New York VRDO lawsuit survives motion to dismiss

A New York Supreme Court judge has dismissed the joint motion of several major banks to dismiss a whistleblower lawsuit accusing them of wrongdoing in the variable-rate market, keeping the high-stakes legal proceeding moving toward a future trial.

Justice Andrew Borrok issued his ruling late last week and it was filed Monday. Borrok found that the lawsuit brought under New York’s false claims act sufficiently alleges violations of that law by the defendant banks to avoid being dismissed. The suit alleges the banks “bucketed” large groups of variable-rate demand obligations and set their rates en masse without regard to the characteristics of the securities, which the suit argues is a violation of the remarketing agreements binding those banks.

“To the extent that the defendants contend that relator has not sufficient alleged the falsity of their representations to individually price each VRDO at the lowest possible rate, relator' forensic analysis of VRDO rates and market data is sufficient at this point to withstand a motion to dismiss,” Borrok ruled.

This lawsuit and similar ones filed in Illinois, New York, Massachusetts and California all stem from Johan Rosenberg, a Minnesota-based municipal advisor, who said he found the “robo-resetting” scheme after his own analysis led him to uncover the alleged misconduct. He originally filed his lawsuits under the name of a corporate entity called “Edelweiss Fund,” before a court ruled he would need to make his identity public to continue his litigation.

In various court filings in each lawsuit, the banks have denied wrongdoing.

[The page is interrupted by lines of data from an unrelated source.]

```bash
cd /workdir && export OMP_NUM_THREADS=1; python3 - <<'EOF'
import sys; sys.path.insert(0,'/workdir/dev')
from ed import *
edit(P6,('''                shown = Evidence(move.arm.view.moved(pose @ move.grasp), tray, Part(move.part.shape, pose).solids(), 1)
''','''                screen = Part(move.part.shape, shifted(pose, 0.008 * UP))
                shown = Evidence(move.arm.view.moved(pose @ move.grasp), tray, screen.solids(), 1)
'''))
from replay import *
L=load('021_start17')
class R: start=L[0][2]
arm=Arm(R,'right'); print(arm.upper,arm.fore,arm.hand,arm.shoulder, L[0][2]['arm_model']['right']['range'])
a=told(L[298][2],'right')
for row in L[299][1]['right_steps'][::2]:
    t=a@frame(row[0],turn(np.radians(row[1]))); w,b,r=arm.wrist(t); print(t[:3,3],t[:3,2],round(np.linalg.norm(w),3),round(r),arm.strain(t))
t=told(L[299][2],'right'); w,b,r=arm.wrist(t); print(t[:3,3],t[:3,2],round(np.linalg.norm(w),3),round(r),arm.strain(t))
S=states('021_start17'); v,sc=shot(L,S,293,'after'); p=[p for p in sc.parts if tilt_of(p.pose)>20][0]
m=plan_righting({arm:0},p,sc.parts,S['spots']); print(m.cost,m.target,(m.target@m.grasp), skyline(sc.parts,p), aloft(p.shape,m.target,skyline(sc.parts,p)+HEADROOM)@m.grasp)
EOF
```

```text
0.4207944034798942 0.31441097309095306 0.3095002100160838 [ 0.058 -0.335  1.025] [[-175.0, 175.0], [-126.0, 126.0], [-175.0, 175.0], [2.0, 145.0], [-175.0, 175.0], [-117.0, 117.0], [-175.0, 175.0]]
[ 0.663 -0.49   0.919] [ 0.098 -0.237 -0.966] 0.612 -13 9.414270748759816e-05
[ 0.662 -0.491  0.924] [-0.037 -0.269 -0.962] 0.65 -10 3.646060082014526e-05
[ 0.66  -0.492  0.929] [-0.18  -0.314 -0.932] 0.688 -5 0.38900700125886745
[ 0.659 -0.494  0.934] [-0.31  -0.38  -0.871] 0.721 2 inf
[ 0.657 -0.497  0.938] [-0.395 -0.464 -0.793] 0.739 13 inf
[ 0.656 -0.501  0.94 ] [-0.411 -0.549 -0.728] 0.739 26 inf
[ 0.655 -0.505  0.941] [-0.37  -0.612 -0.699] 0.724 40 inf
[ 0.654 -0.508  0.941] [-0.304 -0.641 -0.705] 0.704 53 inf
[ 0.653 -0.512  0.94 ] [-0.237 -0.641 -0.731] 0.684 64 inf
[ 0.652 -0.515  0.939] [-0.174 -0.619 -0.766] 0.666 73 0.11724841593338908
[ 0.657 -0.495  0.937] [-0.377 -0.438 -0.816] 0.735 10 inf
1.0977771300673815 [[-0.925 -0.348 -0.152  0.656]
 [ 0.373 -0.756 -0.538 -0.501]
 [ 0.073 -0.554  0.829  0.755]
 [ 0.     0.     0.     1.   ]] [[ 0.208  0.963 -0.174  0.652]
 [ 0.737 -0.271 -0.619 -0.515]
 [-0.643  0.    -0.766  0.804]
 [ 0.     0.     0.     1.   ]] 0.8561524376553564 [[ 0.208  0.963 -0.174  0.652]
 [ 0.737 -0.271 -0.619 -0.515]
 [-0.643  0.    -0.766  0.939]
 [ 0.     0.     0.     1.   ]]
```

Johan Rosenberg, the man behind several lawsuits alleging wrongdoing in the VRDO market.

The defendant banks, or their subsidiaries, which include JPMorgan Chase & Co., Citigroup, M&T Bank Corp., Merrill Lynch & Co. and Morgan Stanley Smith Barney, sought dismissal of the New York suit late last year based on several contentions, including the public disclosure bar — a legal standard in New York and elsewhere — that exists to prevent whistleblower lawsuits from being filed on the basis of public information.

But New York Attorney General Letitia James stepped in to block the use of the public disclosure argument, taking the decision out of Borrok’s hands because under the law the state can prevent dismissal of a “meritorious” lawsuit on those grounds. James’ office took no stance on the other issues raised in the suit or motion to dismiss.

The stakes are high in New York, where the alleged damages total some $374 million. Borrok found that while there is nothing inherently wrong in using a computer algorithm to set VRDO rates, the lawsuit sufficiently argues that the banks applied this approach inappropriately because they bucketed “VRDOs that had different characteristics and applied the algorithm without taking into account the differences between the VRDOs in the buckets.”

Borrok also struck down M&T’s separate motion to dismiss based on the fact that nearly all of the VRDOs it was remarketing agent on in the state were conduit bonds. Because private borrowers rather than government entities were responsible for the payments, M&T argued, the bank should be excused from the suit. Borrok said that argument “misses the point.”

The false claims act “applies to any sort of looting of the public purse,” Borrok wrote. Because conduit VRDO borrowers “obtain funds from New York,” the justice determined, “necessarily, some portion of New York's funds is included in the payments conduit VRDO borrowers made to M&T.”

With the motion to dismiss shot down, Borrok ordered the banks to file an answer to the complaint within 45 days and set a June 1 date for a preliminary conference as the case moves toward trial.